В это время Шелли писал „Аластора“. Он никак не мог придумать заглавия, и я предложил назвать поэму „Аластор, или Дух уединения“. Греческое слово Alastor означает „злой гений“, хотя смысл этих двух слов несколько иной — как в Faneis Alastor papos Эсхила. В поэме дух уединения изображается духом зла. Правильное значение слова я привожу здесь потому, что многие полагают, будто Аластор — имя героя поэмы.
За зиму Шелли опубликовал эту поэму вместе с еще несколькими стихотворениями.
В самом начале лета 1816 года Шелли вновь охватила тревога, в результате чего он во второй раз отправился в Европу. Как уже не раз бывало, перед самым отъездом поэту явился какой-то таинственный незнакомец, которого никто, кроме него, не видал, и предупредил, что, если он немедленно не уедет, в самом скором времени ему угрожает опасность.

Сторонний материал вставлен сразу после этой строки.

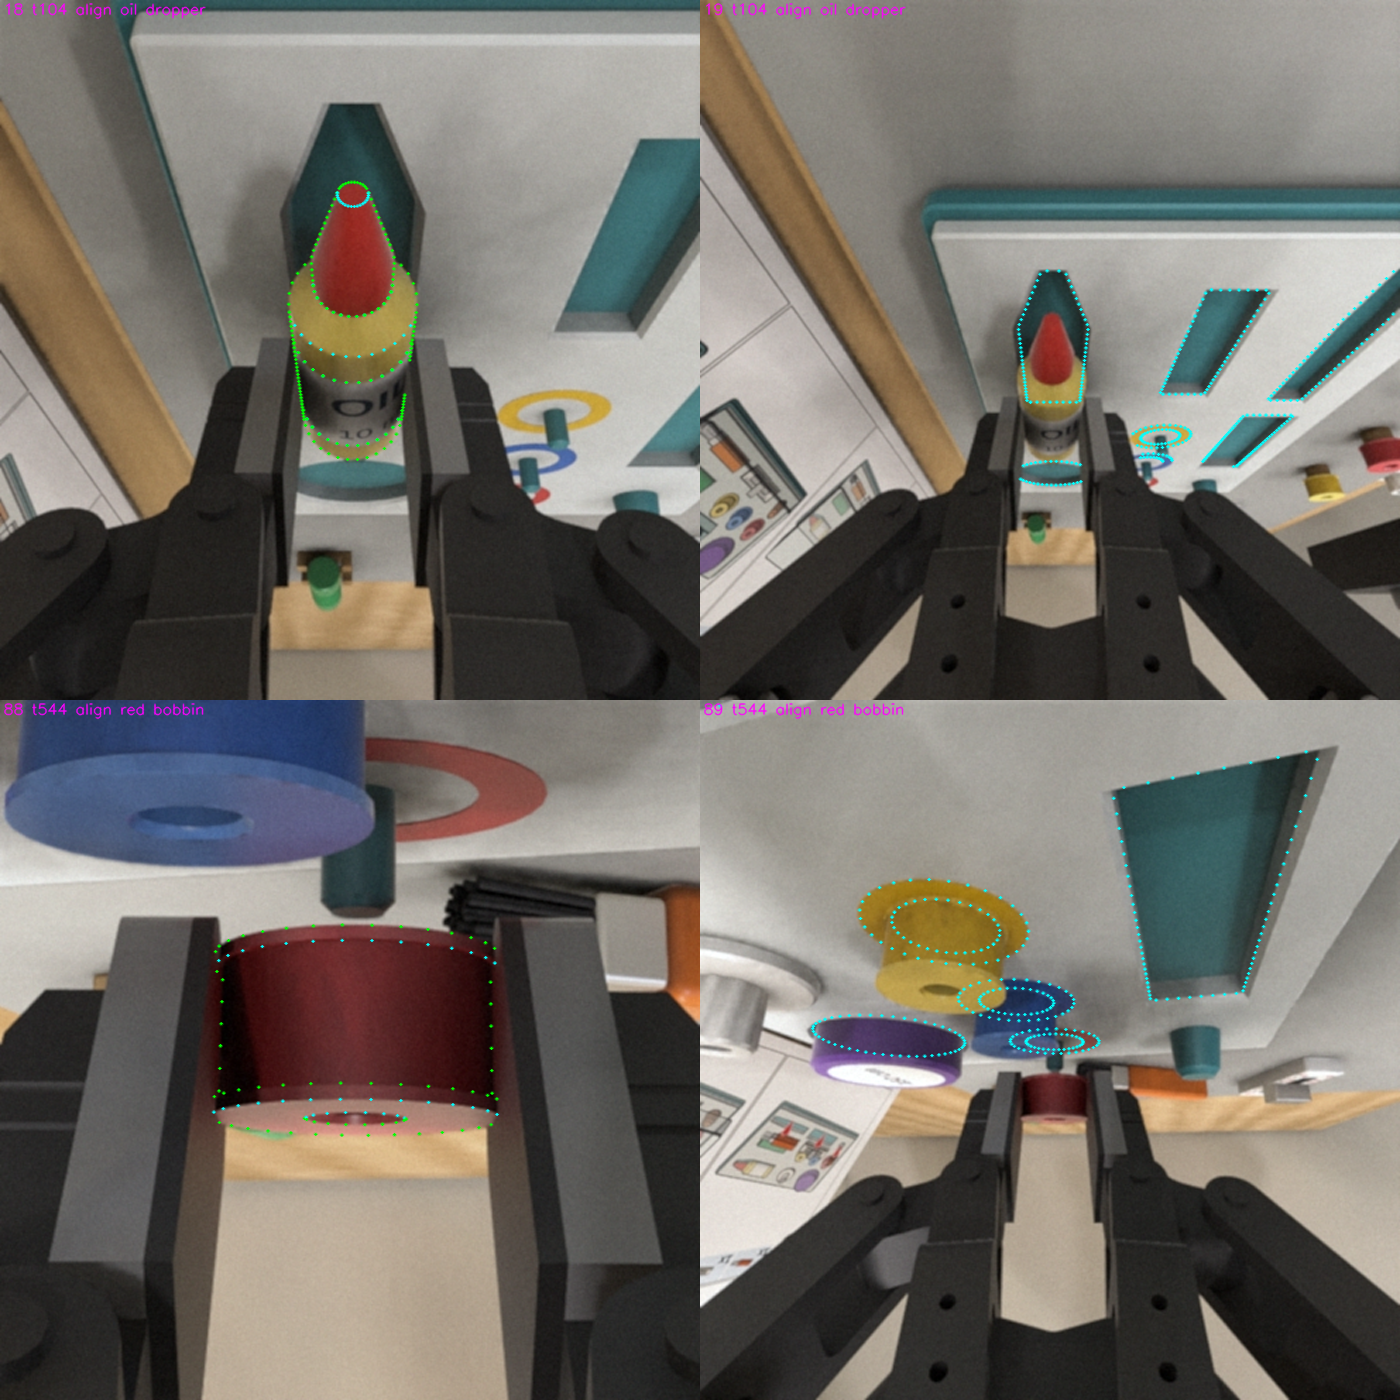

В тот день, когда к Шелли явился этот загадочный гость, в доме на Бишопгейт, кроме меня и хозяев, никого не было. Днем я вышел в холл за шляпой, намереваясь отправиться на прогулку. Шляпа Шелли висела на месте, а моей не было. Где ее искать, я понятия не имел, но, поскольку гулять без шляпы я не мог, то вернулся в библиотеку. Спустя некоторое время вошла миссис Шелли и пересказала мне то, что услышала от мужа: о посетителе и принесенной им вести. К ее рассказу я отнесся довольно скептически, после чего миссис Шелли ушла, и вошел сам Шелли с моей шляпой в руке.
― Мэри говорит, вы не верите, что у меня был Уильямс, — сказал он.
― Я просто сказал ей, что история выглядит не совсем правдоподобно.
― Вы знаете Уильямса из Тремадока?
— Да.
― Это он и был. Уильямс пришел предупредить, что отец с дядей сговорились упечь меня в сумасшедший дом. Он очень спешил, не мог ждать ни минуты, и я вышел проводить его до Эгхема.
― Какую шляпу вы надели?
― Вот эту.
― Пожалуйста, наденьте ее сейчас.
Он надел, и шляпа тут же съехала ему на нос.
― В этой шляпе вы не могли пойти в Эгхем.
― Понимаете, я схватил ее впопыхах и всю дорогу, наверное, нес в руке. Я действительно дошел с Уильямсом до Эгхема, и он рассказал мне все то, что я передал вам. Как вы недоверчивы!
― Раз вы сами уверены в том, что говорите, почему вас так смущает мое недоверие?
― Человеку, который посвятил всю свою жизнь поиску истины, который многим ради нее жертвовал, столько ради нее перенес, горько сознавать, что его воспринимают фантазером. Если я не уверен, что видел Уильямса, почему я, собственно, должен быть уверен, что вижу теперь вас?
― Мысль может обладать силой ощущения, но чем ощущения чаще повторяются, тем больше вероятность того, что они вас не обманывают. Ведь меня вы видели вчера и увидите завтра.
― Я и Уильямса при желании могу увидеть завтра. Он сообщил, что остановился в гостинице „Голова сарацина“ на Стрэнде и пробудет там дня два. Поверьте, это не галлюцинация. Хотите пойти со мной завтра в Лондон?